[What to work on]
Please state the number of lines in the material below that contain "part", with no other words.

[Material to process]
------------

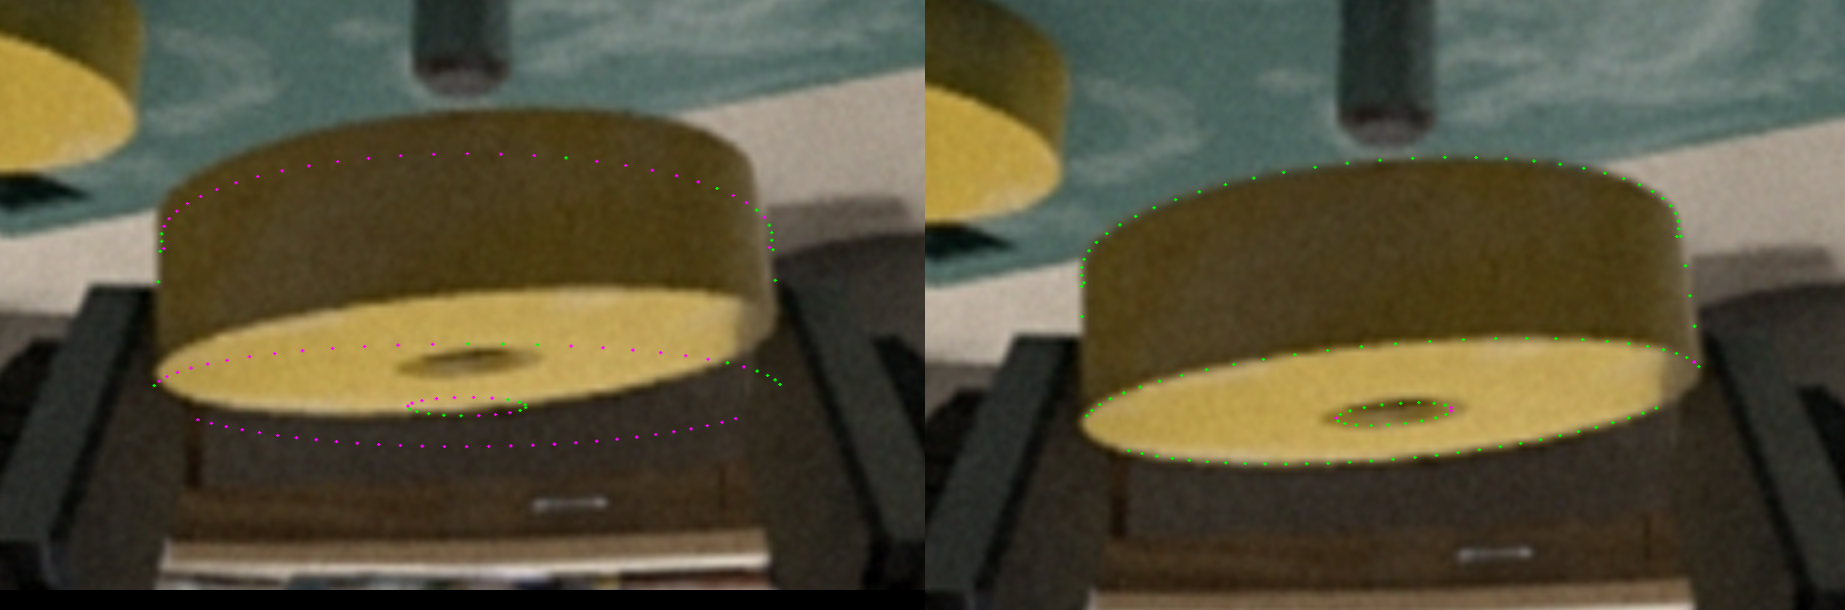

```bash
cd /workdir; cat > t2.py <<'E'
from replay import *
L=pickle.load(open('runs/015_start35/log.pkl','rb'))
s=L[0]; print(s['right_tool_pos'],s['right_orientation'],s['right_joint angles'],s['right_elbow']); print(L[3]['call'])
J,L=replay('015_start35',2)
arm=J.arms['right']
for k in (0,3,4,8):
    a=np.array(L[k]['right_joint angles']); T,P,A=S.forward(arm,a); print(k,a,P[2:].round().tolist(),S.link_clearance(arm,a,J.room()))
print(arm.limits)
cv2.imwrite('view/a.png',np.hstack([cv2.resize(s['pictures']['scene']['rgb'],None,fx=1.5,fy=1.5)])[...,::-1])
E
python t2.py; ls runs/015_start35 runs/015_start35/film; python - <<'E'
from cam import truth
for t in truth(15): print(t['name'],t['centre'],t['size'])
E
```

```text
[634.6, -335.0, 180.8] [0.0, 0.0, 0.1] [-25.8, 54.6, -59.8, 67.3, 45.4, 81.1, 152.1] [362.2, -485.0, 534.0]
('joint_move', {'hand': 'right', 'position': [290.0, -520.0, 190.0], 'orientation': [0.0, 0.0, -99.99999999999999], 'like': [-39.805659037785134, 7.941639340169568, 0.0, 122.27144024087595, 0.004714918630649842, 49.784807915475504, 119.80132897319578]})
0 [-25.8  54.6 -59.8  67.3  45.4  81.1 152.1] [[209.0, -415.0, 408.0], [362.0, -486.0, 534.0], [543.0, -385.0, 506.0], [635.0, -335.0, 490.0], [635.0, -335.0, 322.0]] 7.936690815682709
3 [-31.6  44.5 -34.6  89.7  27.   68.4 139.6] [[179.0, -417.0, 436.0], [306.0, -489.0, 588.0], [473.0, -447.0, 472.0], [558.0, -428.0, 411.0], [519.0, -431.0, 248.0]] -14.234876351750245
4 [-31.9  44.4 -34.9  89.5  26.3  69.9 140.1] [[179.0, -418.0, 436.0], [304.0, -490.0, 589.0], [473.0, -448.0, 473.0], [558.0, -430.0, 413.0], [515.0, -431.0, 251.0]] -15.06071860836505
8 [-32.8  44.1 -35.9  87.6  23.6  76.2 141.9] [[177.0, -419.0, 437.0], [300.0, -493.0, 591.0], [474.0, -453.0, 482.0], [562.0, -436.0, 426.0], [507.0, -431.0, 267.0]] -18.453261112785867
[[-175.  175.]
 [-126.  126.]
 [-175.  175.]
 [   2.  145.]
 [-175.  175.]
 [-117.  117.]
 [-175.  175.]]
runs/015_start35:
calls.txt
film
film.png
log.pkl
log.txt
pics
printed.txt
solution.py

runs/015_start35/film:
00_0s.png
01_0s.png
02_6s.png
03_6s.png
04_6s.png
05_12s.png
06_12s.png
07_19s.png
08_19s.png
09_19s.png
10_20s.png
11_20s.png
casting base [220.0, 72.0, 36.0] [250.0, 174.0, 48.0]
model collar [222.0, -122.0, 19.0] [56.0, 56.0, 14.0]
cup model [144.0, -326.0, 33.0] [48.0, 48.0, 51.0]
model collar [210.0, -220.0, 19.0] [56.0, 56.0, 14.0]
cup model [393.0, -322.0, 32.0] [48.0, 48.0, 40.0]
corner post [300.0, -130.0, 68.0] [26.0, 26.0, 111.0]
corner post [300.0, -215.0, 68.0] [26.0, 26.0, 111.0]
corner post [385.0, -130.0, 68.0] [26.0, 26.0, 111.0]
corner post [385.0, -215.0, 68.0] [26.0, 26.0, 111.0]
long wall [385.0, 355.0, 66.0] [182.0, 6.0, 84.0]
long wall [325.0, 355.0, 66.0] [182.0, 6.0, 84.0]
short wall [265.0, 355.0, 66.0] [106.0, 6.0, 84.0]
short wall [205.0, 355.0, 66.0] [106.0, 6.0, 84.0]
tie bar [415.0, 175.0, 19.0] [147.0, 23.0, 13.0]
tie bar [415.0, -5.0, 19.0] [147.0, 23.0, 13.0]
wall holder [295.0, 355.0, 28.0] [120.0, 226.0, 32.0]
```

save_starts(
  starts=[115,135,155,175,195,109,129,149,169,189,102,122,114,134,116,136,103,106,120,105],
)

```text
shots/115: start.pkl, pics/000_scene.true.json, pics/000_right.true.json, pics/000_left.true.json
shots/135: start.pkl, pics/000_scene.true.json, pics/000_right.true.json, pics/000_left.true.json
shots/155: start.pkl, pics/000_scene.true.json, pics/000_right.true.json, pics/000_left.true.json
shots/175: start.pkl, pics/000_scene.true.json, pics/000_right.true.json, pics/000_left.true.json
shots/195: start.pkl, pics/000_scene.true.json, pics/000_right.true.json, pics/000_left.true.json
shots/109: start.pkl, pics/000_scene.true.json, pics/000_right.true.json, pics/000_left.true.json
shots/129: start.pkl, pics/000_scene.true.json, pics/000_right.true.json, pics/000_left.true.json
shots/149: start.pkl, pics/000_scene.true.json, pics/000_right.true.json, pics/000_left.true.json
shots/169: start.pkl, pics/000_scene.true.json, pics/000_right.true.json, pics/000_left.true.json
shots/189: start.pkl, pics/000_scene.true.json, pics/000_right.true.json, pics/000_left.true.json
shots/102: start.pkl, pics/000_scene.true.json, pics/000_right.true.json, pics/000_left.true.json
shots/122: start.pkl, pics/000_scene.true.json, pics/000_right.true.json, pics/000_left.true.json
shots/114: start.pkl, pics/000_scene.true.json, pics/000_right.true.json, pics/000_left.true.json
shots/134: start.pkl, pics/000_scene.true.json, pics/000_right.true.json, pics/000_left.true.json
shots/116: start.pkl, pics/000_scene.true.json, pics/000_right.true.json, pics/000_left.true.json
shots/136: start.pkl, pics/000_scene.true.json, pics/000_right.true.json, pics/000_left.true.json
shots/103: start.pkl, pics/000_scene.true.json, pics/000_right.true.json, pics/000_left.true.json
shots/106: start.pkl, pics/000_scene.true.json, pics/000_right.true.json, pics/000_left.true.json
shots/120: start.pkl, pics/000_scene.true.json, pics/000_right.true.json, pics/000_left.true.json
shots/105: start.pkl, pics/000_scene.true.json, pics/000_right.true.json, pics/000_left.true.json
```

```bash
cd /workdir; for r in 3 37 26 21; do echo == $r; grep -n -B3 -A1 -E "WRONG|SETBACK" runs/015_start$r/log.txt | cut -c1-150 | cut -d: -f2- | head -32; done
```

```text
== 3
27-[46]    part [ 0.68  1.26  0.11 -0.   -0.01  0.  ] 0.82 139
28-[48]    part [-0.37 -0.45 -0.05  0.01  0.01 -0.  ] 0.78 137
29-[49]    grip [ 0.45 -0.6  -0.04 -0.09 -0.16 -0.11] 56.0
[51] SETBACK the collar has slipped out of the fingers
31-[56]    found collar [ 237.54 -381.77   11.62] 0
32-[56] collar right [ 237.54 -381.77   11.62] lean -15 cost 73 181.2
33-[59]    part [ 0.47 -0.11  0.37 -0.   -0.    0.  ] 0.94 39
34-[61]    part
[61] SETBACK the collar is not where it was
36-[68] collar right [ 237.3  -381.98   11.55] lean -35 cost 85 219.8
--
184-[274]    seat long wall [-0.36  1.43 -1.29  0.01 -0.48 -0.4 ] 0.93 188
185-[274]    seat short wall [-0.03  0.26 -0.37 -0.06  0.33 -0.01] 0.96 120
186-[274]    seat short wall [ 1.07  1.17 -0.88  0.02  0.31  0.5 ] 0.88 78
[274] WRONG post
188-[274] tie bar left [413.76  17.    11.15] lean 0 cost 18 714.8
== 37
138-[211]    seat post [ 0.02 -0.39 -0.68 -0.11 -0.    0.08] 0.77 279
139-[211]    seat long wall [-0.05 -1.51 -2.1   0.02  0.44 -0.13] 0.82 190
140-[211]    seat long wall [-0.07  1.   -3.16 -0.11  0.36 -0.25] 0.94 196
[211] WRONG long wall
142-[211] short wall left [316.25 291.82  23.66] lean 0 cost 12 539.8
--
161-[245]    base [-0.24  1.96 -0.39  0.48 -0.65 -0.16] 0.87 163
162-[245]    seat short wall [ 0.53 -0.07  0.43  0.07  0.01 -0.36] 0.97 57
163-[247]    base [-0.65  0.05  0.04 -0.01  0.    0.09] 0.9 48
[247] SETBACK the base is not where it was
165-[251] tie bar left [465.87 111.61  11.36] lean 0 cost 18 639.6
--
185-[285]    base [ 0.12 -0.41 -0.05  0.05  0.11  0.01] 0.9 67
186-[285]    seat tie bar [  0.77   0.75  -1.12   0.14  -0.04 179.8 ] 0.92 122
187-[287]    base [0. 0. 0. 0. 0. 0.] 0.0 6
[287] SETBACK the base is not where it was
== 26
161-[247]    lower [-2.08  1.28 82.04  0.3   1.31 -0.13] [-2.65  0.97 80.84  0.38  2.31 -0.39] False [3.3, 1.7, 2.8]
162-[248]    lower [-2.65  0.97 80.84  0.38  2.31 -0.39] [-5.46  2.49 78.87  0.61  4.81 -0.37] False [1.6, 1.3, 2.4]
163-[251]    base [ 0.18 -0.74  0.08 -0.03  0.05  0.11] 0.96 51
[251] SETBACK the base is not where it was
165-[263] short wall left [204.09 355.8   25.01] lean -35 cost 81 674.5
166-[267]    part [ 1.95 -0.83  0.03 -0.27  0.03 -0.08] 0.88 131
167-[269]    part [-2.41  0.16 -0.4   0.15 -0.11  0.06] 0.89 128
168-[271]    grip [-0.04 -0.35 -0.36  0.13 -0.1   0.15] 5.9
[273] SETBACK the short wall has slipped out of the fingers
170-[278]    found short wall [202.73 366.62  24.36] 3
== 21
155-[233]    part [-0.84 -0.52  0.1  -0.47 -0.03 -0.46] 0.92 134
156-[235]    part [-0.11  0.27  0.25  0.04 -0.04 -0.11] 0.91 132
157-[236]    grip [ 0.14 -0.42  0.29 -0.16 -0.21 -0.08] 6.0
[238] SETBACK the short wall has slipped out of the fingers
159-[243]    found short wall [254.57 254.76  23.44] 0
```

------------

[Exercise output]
8